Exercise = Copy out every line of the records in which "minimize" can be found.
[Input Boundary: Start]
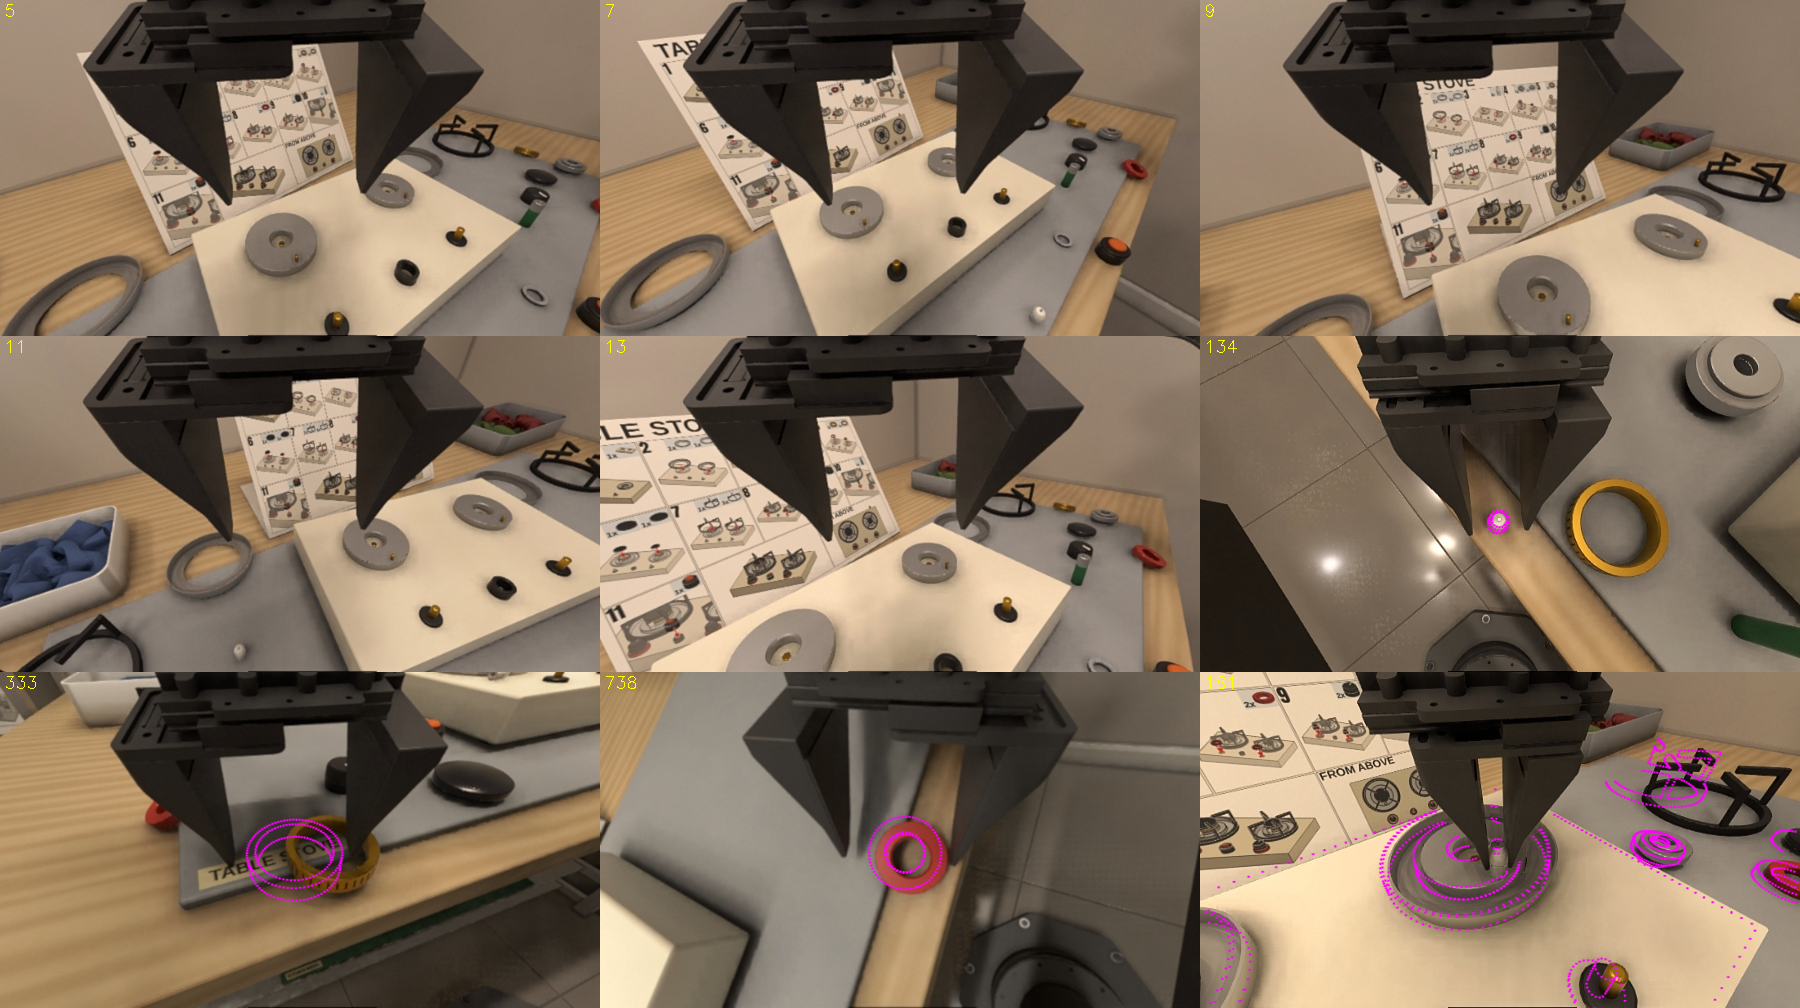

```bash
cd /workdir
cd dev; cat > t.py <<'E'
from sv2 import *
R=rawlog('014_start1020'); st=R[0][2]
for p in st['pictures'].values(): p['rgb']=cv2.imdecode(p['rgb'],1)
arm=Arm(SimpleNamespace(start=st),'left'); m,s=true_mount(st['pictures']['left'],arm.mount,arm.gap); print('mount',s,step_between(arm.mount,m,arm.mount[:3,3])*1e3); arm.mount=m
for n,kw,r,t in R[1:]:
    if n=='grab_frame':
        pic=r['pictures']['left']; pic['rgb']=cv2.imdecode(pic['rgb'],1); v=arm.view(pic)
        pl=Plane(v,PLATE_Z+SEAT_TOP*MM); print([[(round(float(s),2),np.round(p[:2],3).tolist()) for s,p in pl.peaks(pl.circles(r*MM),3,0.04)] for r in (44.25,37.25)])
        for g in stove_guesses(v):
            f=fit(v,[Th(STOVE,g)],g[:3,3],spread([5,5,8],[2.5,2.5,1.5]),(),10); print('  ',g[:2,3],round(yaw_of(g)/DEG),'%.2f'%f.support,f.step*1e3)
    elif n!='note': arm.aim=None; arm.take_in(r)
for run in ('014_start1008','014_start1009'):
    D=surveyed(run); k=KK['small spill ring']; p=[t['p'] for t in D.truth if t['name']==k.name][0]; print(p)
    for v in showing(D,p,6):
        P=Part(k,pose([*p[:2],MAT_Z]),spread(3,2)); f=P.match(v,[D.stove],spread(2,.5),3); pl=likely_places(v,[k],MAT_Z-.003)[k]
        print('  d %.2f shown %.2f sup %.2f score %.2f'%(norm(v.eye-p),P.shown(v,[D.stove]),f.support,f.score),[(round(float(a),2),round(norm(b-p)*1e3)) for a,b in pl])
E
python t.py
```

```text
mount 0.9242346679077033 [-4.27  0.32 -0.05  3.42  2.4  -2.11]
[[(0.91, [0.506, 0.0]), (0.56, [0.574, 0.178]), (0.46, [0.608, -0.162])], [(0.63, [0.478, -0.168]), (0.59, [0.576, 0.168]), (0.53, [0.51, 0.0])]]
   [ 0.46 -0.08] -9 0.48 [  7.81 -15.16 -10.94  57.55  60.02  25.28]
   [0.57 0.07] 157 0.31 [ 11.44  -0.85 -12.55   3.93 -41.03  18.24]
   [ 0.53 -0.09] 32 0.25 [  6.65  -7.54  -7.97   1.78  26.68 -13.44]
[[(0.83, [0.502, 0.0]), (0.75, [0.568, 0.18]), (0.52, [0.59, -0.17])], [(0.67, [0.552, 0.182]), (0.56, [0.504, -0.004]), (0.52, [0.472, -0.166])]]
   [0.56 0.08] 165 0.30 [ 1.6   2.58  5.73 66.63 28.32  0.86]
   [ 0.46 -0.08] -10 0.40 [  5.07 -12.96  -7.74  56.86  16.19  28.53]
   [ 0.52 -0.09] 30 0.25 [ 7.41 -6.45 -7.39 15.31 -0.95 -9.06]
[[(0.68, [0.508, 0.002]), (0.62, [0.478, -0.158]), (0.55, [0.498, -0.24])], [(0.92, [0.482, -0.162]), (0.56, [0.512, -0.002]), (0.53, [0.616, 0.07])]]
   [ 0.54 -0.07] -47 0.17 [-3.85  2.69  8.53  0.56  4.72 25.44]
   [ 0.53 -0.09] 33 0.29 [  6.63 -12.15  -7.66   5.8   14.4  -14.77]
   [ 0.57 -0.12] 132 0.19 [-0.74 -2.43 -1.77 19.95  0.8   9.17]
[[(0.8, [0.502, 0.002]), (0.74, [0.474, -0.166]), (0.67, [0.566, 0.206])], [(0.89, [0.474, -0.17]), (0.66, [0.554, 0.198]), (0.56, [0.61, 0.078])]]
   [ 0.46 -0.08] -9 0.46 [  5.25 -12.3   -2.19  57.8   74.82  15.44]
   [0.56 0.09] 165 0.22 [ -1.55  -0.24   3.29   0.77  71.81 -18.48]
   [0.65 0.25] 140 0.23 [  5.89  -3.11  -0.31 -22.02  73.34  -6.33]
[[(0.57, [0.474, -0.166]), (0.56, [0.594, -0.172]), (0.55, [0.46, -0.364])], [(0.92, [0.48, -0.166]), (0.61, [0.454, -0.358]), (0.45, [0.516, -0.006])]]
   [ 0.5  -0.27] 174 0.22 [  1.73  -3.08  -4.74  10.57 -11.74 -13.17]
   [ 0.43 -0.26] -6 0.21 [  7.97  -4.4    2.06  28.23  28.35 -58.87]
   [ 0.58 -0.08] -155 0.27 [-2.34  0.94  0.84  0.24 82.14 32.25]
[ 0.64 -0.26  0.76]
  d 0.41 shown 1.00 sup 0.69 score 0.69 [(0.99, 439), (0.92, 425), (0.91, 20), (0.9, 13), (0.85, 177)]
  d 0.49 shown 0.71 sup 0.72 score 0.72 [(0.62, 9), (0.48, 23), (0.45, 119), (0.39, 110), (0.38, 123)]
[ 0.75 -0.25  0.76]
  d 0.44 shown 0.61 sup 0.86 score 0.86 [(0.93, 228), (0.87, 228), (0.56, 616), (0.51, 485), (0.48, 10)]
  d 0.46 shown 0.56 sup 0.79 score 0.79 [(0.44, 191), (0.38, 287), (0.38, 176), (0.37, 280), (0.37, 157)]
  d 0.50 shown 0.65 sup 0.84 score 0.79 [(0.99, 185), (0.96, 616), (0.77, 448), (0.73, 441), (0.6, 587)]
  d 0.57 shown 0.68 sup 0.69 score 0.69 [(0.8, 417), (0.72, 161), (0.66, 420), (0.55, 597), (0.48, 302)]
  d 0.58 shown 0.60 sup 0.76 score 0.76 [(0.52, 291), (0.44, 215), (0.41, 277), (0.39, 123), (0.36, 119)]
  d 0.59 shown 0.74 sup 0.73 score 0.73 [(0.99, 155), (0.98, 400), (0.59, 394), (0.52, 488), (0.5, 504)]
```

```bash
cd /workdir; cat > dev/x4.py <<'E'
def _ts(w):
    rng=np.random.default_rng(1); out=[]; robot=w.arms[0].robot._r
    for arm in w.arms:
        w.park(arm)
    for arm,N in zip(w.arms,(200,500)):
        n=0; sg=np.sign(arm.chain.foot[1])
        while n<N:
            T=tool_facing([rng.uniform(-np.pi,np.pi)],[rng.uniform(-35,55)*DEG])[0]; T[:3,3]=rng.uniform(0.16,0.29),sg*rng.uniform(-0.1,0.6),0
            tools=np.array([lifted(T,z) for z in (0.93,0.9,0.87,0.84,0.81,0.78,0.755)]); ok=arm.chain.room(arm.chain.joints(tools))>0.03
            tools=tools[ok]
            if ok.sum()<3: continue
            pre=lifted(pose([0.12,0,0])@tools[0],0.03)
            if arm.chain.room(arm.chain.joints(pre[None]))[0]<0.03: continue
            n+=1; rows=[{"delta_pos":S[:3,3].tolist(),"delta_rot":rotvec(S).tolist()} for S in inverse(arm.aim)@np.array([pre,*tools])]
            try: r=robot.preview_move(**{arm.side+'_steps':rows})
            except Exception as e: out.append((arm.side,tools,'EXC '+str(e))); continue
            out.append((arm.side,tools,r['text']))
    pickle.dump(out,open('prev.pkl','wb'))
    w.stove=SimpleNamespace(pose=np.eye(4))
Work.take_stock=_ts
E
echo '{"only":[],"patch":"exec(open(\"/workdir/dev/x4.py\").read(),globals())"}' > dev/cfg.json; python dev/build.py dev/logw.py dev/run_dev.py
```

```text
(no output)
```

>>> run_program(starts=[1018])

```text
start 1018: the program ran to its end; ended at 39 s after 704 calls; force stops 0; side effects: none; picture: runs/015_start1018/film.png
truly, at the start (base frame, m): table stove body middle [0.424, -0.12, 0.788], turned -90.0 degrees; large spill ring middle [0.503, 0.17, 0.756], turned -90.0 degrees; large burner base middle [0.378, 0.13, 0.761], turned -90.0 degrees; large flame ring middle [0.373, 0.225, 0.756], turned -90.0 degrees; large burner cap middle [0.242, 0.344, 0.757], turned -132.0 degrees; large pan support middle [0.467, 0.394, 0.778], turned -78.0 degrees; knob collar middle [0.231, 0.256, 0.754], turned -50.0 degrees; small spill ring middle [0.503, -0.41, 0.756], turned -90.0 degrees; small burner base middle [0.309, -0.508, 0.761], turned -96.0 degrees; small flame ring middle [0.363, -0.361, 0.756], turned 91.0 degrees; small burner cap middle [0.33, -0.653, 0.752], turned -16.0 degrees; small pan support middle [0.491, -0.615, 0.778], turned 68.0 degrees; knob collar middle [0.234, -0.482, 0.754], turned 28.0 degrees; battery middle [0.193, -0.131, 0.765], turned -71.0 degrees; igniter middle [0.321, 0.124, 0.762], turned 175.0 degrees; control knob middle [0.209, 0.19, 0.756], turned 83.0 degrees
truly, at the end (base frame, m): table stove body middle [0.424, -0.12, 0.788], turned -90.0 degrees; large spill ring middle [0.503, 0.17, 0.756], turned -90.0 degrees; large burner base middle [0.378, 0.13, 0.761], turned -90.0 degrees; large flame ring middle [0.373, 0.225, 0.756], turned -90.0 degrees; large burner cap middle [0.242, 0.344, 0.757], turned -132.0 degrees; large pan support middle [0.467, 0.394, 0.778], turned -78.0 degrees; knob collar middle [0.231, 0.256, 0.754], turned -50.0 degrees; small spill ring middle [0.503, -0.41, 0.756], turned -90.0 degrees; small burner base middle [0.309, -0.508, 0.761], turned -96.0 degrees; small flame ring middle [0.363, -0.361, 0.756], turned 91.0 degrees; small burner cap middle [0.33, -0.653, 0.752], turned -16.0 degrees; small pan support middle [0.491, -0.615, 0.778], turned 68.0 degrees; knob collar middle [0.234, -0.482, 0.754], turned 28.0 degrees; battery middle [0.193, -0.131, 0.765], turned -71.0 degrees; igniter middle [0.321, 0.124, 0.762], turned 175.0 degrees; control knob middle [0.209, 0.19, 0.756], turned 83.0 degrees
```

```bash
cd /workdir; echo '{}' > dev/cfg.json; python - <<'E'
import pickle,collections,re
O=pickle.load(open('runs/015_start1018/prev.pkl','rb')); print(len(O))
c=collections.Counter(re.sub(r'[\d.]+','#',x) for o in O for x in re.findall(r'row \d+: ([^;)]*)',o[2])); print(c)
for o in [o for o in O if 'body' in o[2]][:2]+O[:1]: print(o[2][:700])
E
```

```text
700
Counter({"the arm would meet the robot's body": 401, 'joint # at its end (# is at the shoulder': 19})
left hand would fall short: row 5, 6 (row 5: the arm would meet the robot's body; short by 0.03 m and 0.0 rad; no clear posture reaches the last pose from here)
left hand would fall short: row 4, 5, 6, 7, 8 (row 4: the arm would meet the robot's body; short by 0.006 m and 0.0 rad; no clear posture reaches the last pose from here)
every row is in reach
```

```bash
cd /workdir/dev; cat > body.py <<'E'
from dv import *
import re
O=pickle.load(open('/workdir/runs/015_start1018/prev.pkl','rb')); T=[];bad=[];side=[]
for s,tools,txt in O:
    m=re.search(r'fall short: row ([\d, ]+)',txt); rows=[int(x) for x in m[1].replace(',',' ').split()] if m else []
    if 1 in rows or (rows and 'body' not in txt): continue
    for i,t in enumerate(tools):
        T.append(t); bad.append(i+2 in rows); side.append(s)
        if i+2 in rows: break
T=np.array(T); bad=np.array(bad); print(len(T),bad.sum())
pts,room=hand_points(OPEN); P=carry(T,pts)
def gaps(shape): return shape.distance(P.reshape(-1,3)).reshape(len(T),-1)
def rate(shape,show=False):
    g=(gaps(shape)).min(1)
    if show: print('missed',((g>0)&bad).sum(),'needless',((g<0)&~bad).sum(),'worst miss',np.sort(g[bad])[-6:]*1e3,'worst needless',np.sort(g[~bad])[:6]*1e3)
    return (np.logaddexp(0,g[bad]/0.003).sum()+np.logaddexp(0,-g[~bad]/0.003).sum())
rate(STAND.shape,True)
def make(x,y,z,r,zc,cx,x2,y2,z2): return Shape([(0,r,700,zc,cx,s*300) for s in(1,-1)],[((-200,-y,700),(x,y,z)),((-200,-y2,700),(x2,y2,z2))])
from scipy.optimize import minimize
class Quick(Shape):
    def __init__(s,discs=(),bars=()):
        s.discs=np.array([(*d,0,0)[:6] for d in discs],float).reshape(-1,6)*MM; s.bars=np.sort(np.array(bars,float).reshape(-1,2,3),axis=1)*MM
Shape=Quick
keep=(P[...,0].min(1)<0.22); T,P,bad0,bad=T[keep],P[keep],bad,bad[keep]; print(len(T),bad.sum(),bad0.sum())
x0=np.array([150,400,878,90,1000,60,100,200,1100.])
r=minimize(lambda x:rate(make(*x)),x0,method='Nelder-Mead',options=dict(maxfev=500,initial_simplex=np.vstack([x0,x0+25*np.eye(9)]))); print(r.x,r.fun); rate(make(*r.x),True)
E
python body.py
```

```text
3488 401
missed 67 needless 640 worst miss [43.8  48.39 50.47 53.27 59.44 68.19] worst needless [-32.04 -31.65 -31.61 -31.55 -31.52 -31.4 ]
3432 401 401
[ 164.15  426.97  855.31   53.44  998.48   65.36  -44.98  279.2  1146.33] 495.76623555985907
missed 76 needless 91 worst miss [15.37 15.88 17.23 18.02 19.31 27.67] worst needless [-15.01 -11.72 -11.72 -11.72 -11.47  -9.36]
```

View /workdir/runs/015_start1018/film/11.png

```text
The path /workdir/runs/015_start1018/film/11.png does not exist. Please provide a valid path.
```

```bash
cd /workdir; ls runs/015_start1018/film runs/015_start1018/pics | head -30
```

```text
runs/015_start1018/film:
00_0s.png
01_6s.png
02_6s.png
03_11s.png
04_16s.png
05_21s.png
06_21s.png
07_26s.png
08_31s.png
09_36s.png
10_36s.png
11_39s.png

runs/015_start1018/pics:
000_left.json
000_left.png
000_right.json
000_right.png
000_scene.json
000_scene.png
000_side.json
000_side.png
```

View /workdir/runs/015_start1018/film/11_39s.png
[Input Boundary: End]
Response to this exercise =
from scipy.optimize import minimize
r=minimize(lambda x:rate(make(*x)),x0,method='Nelder-Mead',options=dict(maxfev=500,initial_simplex=np.vstack([x0,x0+25*np.eye(9)]))); print(r.x,r.fun); rate(make(*r.x),True)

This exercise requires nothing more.